Competence has never been built through information alone. It emerges from repeated exposure to uncertainty, from making decisions with incomplete information, from understanding consequences, recognising trade-offs and developing the ability to distinguish what is technically correct from what is contextually appropriate. These qualities are accumulated rather than generated and that reality becomes increasingly important as AI assumes a more prominent role in professional decision-making.
Large language models are exceptional at recognising patterns across enormous amounts of information and predicting responses that are statistically likely within a given context. Their ability to synthesise knowledge is one of the most significant technological achievements of our generation.
Prediction, however, should not be confused with judgment. Prediction identifies probability, judgment determines appropriateness. Prediction explains what has happened before, judgment decides whether history still applies. Prediction generates possibilities, judgment accepts responsibility for choosing among them. The distinction is subtle, but profound.
In communications, the effectiveness of a message depends not simply on language but on timing, culture, stakeholder expectations and public perception. In finance, technically sound decisions may still produce undesirable commercial outcomes if broader market dynamics are ignored. In healthcare, clinical recommendations must account for individual circumstances that extend beyond statistical probability.
Across professions, context influences outcomes as much as information itself. Context remains one of the least transferable dimensions of intelligence. This becomes even more significant when viewed through the lens of human psychology.

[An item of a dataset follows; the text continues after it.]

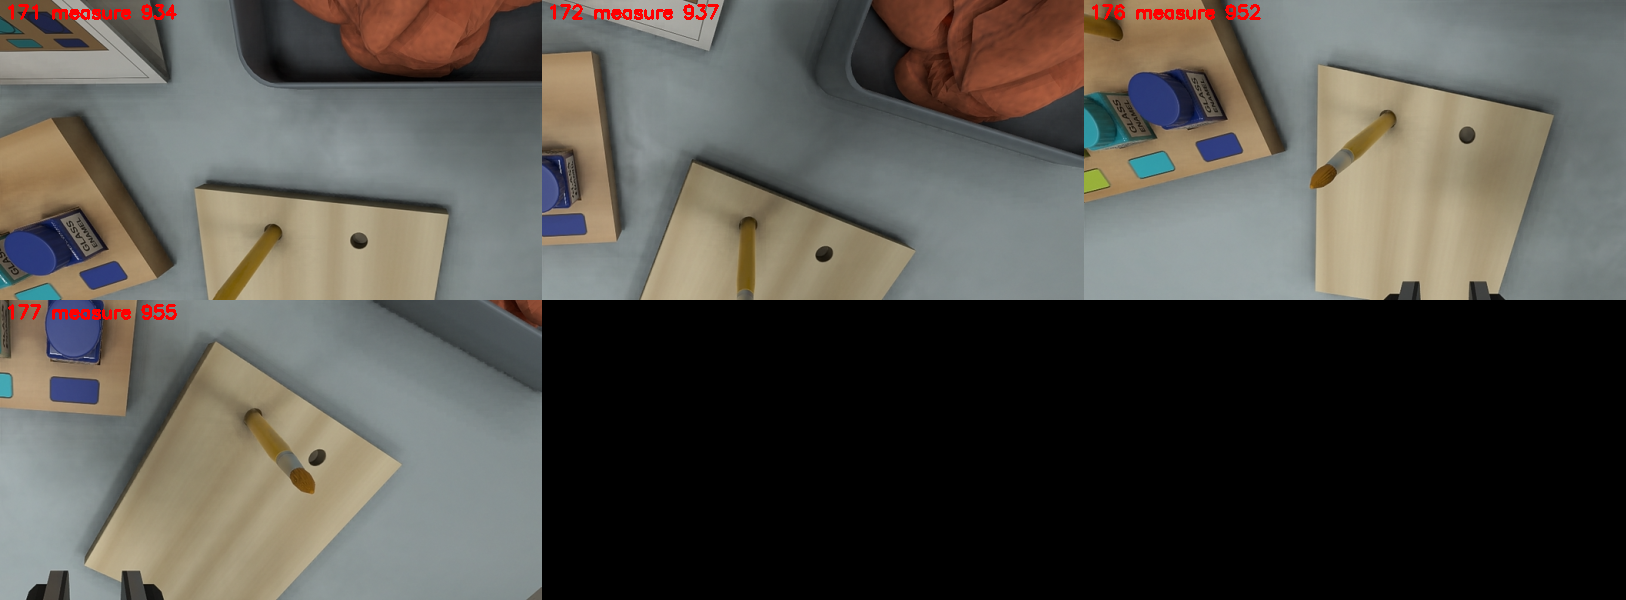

For decades, behavioural scientists have demonstrated that people naturally associate clarity with credibility. Information presented fluently and confidently is often perceived as more accurate, even when objective evidence suggests otherwise. Artificial Intelligence communicates with remarkable fluency. Its responses are coherent, persuasive and exceptionally well structured. That fluency is one of its greatest strengths. It is also one of the reasons human judgment becomes increasingly important.
Clear language should never be mistaken for sound reasoning and confidence should never be mistaken for competence. The ability to distinguish between the two may become one of the defining professional skills of the next decade.
There is another consequence of AI that receives comparatively little attention. Artificial Intelligence is making expertise less visible while simultaneously making it more valuable.
Historically, experts distinguished themselves through superior outputs, better reports, better analyses, better presentations and better recommendations.
Today, many of those outputs can be generated with impressive quality by almost anyone. The visible gap has narrowed and the invisible gap has widened.
Increasingly, with this technology, expertise resides not in producing the answer but in recognising whether the answer deserves to be trusted. It resides in defining the right problem before seeking a solution. It resides in identifying assumptions that remain invisible to others and it resides in recognising when historical patterns no longer provide reliable guidance.
Every technological revolution changes what society rewards. This one may reward judgement. Because when everyone can generate an answer, the rarest professional in the room will not be the one with the most information, it will be the one who knows which information deserves to be trusted.